Am Ende der merkwürdigen Geschichte sagte Jesus noch einen merkwürdigen Satz: „So wird’s auch diesem bösen Geschlecht ergehen.“ Vom Zusammenhang her meinte er damit diejenigen aus dem Volk Israel, die ihn als Herrn und Erlöser ablehnten. Da merken wir: Das Gleichnis gilt nicht nur für einzelne Menschen, sondern unter Umständen auch für Völker beziehungs­weise Teile davon. Das lässt sich ebenfalls in die heutige Zeit übertragen.
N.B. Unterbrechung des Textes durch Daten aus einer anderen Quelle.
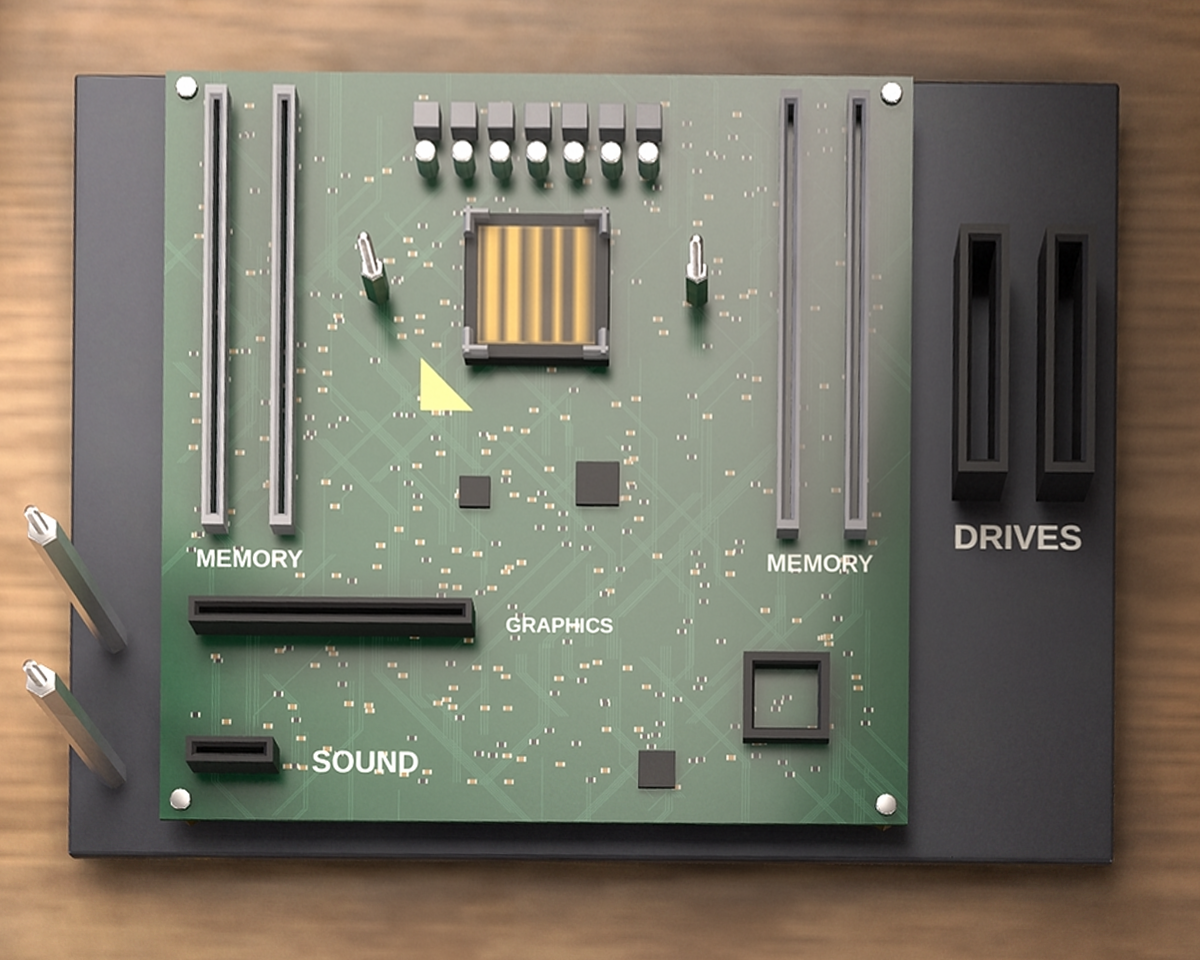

Unser deutsches Volk hatte in seiner jüngeren Vergangen­heit auch seinen bösen Geist – mindestens einen. Dieser böse Geist setzte sich über alle Lebens­bereiche und versuchte, seinen Einfluss ins Maßlose auszuweiten. Er log, er stahl, er mordete millionen­fach. Er ließ sich dienen und verehren wie ein Gott, und wenn man ihm genau zuhörte, konnte man feststellen: Er hielt sich selbst für so etwas wie Gott. Aber der himmlische Vater sorgt schon dafür, dass die Bäume nicht in den Himmel wachsen. So kam, was früher oder später kommen musste: Der böse Geist wurde hinweg­gefegt, sein Reich brach zusammen. Danach schenkte Gott unserm deutschen Volk, dass es sich überraschend schnell erholte: Frieden und Wohlstand zogen ein, schließlich auch Einigkeit, Recht und Freiheit für das gesamte Volk. Unser Haus ist nun geordnet, gefegt und geschmückt.

Aber welcher Geist wohnt und herrscht jetzt in diesem Haus? Ein guter? Oder vielleicht gar keiner? Ist Deutschland ein geistliches Vakuum? Ist Deutschland, was Gott anbetrifft, neutral, distanziert und überwiegend gleich­gültig? Wir können jubeln und danken, dass der böse Geist von einst weitgehend verschwunden ist. Aber wenn nichts anderes geblieben ist als eine Freiheit von ihm, nicht für irgendetwas, dann leben wir in einem gefährlichen Vakuum. Und dann kann es geschehen, dass der böse Geist zusammen mit sieben weiteren zurückkehrt und es unserm Land am Ende noch schlimmer ergeht.

Liebe Brüder und Schwestern, die christliche Freiheit besteht nicht aus Autonomie und Toleranz, nicht aus Selbst­bestimmung und Beliebig­keit. Christliche Freiheit bedeutet, dass Jesus Christus uns von der Schuld unserer Sünde befreit hat, damit wir das herrliche Leben der Gotteskinder führen können – ein Leben in Liebe, Respekt und Hilfs­bereit­schaft. Wie schön wäre es, wenn Gottes Geist in unserem Volk auf diese Weise herrschen würde! Wie schön wäre es, wenn er wirklich die Vor­herrschaft hätte und die Mehrheit der Bürger prägte! Denn nur dort, wo Menschen sich nicht selbst vergöttern, sondern in aller Bescheiden­heit als Kinder des himmlischen Vaters leben, sind wir sicher vor der Rückkehr der bösen Geister. Amen.

Diese Predigt wurde erstmals gehalten im Jahre 2017.